'Avoid those places'
The Democrats' opening moves in the 2024 presidential election remind me of a funny story about a man bursting into a doctor’s office. “Doc!” he shouts, “I think I’ve broken my arm in three places!” The doctor looks up from his crossword puzzle and says, “Avoid those places.”
Joe Biden’s regime has broken America in many places. Rather than fix the problems they created, the Democrats are telling America to avoid “those places.”
Where are those places? Anything related to the Biden crime family is one such place. Another is how, under Joe Biden and the Democrat party, personal income has dropped, inflation is at a forty-year high, and the middle class is slipping into poverty. Yet another is how defunding the police, the homeless, and open borders have created a nationwide crime wave. In Philadelphia, kids step over the dead to go to school, and fast food joints require armed security. Chicago is now more dangerous than Afghanistan during the war, and piracy is now a thing in California. (Yes, you read that right. California has a pirate problem).
Unwilling to fix the problems they’ve created, Team Biden has fallen back on denial, spin, and outright lies. Joe Biden claims to have done more to secure the border than any other President. Biden claims he cut the national debt by $1.7 trillion when he increased it by 3.7 trillion dollars. Government agencies hype fake numbers for economic growth only to revise them downward when the feds think no one is looking.
The Democrats can’t change Biden’s record, but they can change the topic of conversation. This is why the Democrats have begun the 2024 election by slapping Donald Trump with 91 criminal indictments. Time spent before the trials arguing over Trump’s legal status is time not spent discussing “those places.” Time spent by Trump in court is time not spent campaigning. But the real damage comes when Trump is found guilty. Polls show much of Trump’s support evaporating if convicted.
What are the odds of this happening? Trump must win 91 times to clear his name. The people of the lie only need to win once. The odds of dealing with this are looking pretty good.
The wild card in the Democrat response is how Republicans will respond. Never-Trumpers will argue that we can skip the legal shenanigans by nominating someone other than Donald Trump. This line of reasoning gives mediocrity a bad name. Trump’s trials aren’t about justice. The trials are about controlling the political narrative. The media hype will happen regardless of who the Republicans nominate. What else can the Democrats do, run on their record?
This is not to say Trump should be the nominee. That decision will be made by the Republican rank and file in due course. But if the Republicans are serious about winning the party’s leadership needs a way to keep the media hype over Trump’s trial from shutting down all other conversations.
So, what can Republicans do? The best defense is a good offense. Convince Americans that the Trump trials are a cruel abuse of power, and Republicans need not fear a hundred convictions. Such delegitimization is already happening. Republicans need only fan the flames a bit, and the Democrats efforts at controlling the narrative will burn to the ground.

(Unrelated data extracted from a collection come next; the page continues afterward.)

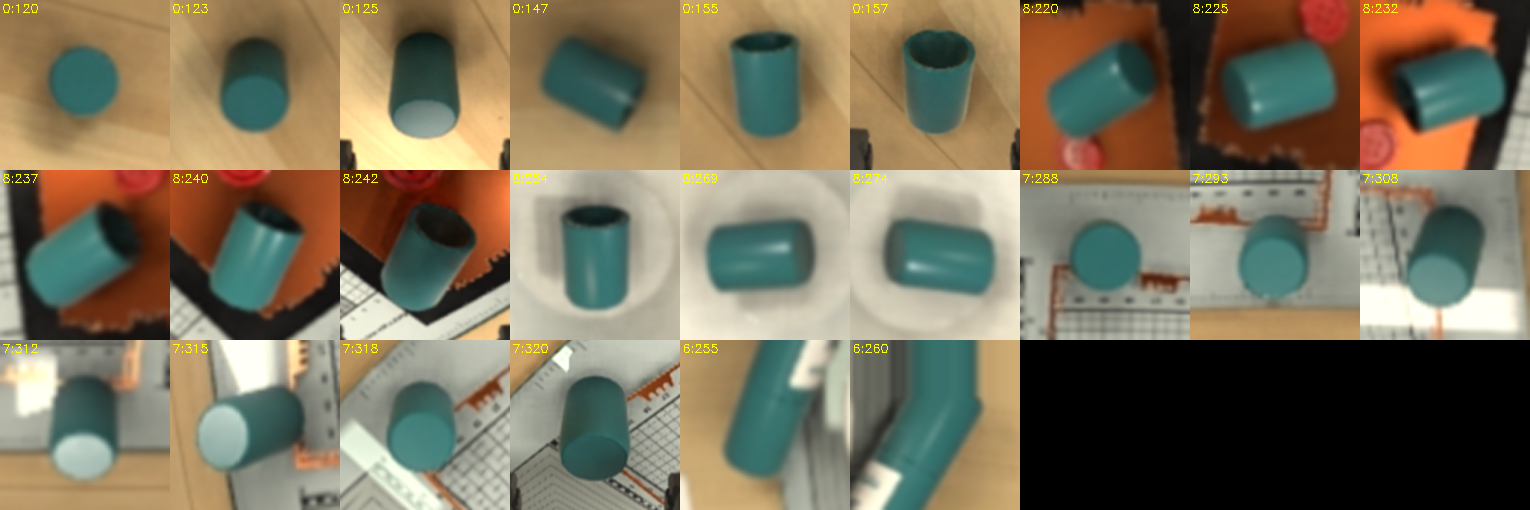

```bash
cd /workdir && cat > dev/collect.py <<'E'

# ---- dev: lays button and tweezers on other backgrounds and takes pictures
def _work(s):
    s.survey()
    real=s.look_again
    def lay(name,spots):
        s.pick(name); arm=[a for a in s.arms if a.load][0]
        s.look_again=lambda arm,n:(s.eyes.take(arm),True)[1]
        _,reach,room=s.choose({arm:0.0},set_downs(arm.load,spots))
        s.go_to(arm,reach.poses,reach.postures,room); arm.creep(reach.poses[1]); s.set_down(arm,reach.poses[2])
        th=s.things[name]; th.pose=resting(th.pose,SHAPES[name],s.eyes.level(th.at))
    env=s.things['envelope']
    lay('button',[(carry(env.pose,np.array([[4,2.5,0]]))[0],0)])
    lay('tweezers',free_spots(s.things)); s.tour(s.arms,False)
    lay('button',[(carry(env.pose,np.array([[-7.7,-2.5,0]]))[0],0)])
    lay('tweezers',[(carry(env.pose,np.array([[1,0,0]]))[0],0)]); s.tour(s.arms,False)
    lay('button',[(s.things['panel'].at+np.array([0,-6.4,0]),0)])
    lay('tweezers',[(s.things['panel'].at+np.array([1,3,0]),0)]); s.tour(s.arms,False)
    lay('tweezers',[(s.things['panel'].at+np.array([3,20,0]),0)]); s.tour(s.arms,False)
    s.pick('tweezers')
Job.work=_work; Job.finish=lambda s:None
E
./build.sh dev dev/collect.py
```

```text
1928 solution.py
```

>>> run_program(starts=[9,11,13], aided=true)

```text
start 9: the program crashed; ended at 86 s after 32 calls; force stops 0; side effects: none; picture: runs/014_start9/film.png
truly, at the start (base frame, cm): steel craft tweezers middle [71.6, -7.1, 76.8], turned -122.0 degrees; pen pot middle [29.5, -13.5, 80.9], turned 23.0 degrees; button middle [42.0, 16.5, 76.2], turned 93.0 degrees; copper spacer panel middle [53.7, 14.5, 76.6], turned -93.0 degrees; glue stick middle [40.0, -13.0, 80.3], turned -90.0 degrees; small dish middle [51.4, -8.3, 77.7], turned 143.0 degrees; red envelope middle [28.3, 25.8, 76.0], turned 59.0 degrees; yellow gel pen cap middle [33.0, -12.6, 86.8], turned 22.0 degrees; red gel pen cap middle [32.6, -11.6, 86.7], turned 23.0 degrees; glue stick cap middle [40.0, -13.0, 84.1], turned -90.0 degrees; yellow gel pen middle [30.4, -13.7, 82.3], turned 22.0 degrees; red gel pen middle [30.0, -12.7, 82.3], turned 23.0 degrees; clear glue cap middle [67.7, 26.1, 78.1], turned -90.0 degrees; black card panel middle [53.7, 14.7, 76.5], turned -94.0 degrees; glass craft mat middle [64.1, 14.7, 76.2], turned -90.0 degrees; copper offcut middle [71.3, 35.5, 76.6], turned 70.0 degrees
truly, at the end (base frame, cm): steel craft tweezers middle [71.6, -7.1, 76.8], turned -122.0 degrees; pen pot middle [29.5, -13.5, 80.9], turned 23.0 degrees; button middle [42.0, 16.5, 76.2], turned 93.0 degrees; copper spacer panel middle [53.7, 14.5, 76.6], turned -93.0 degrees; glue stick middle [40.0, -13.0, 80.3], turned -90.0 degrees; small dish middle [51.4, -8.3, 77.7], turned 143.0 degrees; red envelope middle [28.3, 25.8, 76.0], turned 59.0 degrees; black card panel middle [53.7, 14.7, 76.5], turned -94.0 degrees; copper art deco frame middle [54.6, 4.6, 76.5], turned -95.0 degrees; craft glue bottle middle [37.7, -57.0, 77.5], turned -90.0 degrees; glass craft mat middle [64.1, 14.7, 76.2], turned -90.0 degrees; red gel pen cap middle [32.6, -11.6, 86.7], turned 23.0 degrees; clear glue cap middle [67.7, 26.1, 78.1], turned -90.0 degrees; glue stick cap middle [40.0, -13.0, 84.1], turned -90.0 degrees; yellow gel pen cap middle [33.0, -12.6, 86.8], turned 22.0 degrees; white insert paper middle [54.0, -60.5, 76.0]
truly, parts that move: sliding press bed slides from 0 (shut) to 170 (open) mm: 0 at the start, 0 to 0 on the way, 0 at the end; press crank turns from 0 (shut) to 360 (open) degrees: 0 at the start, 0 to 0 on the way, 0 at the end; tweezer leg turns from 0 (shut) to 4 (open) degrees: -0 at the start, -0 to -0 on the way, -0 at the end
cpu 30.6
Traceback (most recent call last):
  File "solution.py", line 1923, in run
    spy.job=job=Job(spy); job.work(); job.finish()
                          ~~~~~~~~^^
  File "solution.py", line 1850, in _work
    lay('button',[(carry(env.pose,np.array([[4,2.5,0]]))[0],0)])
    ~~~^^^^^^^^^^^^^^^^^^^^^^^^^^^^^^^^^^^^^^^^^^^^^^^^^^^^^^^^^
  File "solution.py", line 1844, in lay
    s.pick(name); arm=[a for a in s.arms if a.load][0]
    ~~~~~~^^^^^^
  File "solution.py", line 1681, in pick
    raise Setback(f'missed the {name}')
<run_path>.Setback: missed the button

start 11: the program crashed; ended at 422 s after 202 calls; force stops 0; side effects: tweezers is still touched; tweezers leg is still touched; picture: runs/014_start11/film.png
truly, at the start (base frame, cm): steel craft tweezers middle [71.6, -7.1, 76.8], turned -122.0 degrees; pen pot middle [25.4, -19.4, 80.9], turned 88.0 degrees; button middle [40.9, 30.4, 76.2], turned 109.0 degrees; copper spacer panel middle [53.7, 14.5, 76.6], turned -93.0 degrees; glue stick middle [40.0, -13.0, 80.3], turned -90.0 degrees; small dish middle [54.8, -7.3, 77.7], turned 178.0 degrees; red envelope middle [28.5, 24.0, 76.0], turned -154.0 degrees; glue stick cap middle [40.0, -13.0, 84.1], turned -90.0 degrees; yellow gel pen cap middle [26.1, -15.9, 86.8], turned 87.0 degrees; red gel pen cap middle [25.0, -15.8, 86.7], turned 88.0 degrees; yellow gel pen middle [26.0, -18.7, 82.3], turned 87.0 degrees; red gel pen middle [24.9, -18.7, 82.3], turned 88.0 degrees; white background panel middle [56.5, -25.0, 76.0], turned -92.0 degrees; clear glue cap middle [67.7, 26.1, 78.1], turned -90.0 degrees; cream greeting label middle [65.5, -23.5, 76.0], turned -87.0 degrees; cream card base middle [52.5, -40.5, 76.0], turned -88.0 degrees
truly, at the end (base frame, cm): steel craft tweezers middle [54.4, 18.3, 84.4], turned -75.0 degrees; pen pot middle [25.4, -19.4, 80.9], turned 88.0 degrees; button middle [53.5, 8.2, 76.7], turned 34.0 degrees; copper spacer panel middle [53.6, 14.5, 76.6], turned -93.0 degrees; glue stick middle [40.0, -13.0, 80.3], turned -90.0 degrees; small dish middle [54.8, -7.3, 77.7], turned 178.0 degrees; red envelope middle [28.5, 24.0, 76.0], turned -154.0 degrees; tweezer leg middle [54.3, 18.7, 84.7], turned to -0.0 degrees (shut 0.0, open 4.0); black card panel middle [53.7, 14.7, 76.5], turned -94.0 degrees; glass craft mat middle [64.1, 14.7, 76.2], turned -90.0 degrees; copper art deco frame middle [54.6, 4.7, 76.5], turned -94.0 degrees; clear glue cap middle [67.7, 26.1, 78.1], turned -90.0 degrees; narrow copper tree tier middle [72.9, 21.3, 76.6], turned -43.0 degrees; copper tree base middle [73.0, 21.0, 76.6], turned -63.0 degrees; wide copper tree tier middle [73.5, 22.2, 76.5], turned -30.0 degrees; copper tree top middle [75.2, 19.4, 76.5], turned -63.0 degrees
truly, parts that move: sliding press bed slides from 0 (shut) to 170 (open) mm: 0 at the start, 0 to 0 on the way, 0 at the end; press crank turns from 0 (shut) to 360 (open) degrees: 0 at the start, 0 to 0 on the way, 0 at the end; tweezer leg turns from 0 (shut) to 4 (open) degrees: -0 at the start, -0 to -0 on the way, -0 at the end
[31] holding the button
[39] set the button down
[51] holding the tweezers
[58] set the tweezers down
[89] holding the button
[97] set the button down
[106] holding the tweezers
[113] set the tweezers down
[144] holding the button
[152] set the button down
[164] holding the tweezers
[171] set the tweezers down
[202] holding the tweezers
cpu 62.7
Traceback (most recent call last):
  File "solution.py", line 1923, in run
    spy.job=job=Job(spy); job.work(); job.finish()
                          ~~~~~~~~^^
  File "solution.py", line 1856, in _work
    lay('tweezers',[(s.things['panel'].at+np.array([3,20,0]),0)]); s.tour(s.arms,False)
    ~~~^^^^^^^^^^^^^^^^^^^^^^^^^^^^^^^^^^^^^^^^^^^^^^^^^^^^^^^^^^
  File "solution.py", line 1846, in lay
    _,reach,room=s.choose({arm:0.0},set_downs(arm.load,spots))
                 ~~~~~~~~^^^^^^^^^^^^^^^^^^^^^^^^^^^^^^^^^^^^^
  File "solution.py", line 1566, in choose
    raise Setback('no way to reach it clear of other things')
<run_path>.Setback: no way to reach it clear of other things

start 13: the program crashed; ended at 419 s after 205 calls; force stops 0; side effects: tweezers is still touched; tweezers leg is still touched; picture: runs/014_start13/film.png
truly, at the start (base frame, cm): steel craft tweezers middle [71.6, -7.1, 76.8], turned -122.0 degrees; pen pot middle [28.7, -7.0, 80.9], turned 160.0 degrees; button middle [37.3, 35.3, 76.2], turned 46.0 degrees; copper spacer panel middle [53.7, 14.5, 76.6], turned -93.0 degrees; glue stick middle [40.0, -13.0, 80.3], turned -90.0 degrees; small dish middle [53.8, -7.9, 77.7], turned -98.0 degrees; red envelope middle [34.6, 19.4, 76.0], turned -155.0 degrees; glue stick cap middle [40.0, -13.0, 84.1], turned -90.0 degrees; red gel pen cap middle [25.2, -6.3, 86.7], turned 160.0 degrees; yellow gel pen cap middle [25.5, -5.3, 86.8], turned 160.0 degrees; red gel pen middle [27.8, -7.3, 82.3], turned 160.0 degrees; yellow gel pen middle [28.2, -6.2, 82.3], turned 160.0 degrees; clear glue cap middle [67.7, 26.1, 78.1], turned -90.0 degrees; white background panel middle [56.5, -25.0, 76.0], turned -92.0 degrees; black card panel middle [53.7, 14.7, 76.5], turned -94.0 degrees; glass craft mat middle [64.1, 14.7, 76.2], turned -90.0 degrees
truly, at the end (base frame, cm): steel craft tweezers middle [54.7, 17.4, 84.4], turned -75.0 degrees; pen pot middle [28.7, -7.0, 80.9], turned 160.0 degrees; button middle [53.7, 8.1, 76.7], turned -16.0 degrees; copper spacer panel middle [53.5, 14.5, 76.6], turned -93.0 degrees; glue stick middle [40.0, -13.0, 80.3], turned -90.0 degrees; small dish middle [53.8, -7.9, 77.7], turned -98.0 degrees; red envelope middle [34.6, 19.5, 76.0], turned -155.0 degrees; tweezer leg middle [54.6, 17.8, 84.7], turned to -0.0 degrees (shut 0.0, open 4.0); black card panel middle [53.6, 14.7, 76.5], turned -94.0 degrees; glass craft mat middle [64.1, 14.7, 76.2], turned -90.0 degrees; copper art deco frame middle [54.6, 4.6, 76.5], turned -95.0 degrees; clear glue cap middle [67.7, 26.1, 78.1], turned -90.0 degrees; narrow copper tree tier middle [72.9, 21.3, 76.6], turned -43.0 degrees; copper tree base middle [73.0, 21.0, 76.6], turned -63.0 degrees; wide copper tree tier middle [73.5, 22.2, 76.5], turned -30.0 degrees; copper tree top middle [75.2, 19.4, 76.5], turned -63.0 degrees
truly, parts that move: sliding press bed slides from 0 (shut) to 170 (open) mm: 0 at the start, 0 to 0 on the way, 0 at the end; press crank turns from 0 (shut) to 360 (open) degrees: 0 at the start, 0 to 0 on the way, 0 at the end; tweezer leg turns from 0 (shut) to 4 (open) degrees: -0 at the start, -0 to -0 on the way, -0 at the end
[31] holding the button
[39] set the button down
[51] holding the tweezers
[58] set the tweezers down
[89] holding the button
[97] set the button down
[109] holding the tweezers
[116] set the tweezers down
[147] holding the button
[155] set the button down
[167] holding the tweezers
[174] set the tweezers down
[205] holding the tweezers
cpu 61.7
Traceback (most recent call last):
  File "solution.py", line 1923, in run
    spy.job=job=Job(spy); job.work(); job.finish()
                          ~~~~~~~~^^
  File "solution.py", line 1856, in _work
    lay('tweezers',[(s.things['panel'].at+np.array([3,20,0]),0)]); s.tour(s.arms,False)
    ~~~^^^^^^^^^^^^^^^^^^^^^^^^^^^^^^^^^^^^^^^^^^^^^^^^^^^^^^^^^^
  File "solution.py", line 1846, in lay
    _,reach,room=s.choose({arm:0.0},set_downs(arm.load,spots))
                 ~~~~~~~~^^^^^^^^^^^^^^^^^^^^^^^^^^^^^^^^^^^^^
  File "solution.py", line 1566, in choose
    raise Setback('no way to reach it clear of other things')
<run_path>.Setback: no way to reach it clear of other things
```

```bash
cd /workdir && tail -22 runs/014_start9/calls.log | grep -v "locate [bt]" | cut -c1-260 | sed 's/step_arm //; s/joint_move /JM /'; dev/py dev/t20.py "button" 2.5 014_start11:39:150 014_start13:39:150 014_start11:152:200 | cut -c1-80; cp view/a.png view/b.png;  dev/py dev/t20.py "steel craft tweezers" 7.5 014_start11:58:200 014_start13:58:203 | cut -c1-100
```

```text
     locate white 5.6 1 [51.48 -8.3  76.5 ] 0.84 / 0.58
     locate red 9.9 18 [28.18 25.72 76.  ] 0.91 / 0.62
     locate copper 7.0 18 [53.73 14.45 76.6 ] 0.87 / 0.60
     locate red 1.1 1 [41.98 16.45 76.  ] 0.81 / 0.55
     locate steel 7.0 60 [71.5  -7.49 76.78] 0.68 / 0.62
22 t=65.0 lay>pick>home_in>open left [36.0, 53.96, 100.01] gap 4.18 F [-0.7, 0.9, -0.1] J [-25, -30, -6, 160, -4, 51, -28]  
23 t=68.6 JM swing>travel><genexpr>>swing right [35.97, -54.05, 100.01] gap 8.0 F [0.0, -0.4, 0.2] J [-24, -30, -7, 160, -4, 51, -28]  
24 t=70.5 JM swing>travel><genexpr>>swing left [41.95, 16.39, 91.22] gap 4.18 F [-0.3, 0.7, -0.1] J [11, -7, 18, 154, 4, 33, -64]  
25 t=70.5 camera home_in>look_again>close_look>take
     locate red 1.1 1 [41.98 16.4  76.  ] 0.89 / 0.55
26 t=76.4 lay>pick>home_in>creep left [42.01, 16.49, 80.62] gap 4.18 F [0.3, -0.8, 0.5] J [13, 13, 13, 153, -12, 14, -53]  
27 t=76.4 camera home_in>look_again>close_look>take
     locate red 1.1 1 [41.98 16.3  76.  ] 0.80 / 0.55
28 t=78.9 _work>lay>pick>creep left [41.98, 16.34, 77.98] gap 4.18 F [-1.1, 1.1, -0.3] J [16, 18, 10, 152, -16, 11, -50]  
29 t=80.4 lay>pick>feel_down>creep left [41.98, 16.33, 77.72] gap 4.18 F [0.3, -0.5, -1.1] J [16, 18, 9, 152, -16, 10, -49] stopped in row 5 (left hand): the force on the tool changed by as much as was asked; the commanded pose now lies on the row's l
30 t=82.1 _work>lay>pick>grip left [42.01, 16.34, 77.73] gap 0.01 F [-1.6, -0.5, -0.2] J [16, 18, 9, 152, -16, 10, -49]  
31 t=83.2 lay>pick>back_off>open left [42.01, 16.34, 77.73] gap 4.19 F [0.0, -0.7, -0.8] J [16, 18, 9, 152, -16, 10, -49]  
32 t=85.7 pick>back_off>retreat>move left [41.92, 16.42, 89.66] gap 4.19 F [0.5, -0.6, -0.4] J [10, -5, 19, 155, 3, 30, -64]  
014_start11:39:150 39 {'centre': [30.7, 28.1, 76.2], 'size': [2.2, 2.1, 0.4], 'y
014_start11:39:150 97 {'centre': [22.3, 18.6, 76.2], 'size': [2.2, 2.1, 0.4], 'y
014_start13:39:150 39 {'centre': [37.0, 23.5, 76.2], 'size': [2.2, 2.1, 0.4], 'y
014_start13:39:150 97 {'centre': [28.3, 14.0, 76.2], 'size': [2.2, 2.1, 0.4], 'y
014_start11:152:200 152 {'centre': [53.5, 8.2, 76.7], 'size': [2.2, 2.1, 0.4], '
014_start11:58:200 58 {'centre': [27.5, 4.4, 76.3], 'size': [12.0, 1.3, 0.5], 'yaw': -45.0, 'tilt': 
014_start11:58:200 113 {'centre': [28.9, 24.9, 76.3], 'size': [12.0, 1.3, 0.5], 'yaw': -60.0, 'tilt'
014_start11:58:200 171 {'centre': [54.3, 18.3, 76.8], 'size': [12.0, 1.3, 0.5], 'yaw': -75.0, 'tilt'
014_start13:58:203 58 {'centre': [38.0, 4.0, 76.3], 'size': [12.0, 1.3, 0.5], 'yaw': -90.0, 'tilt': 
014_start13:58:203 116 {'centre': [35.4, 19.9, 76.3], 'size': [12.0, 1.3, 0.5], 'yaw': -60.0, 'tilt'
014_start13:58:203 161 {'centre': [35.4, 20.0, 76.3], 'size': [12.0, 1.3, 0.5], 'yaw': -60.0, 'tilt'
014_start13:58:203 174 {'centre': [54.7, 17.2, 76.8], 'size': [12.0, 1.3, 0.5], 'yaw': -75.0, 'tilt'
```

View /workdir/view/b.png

Once the legal shenanigans are dealt with, Republicans will be free to move the political conversation back to “those places.” This shouldn’t be difficult. All the Republicans really need to do is ask America if she is better off today than she was four years ago.
To ask the question is to know the answer, but to ask the question requires breaking through a wall of hype. Can the Republicans break through the wall, or will the Democrats successfully avoid “those places?”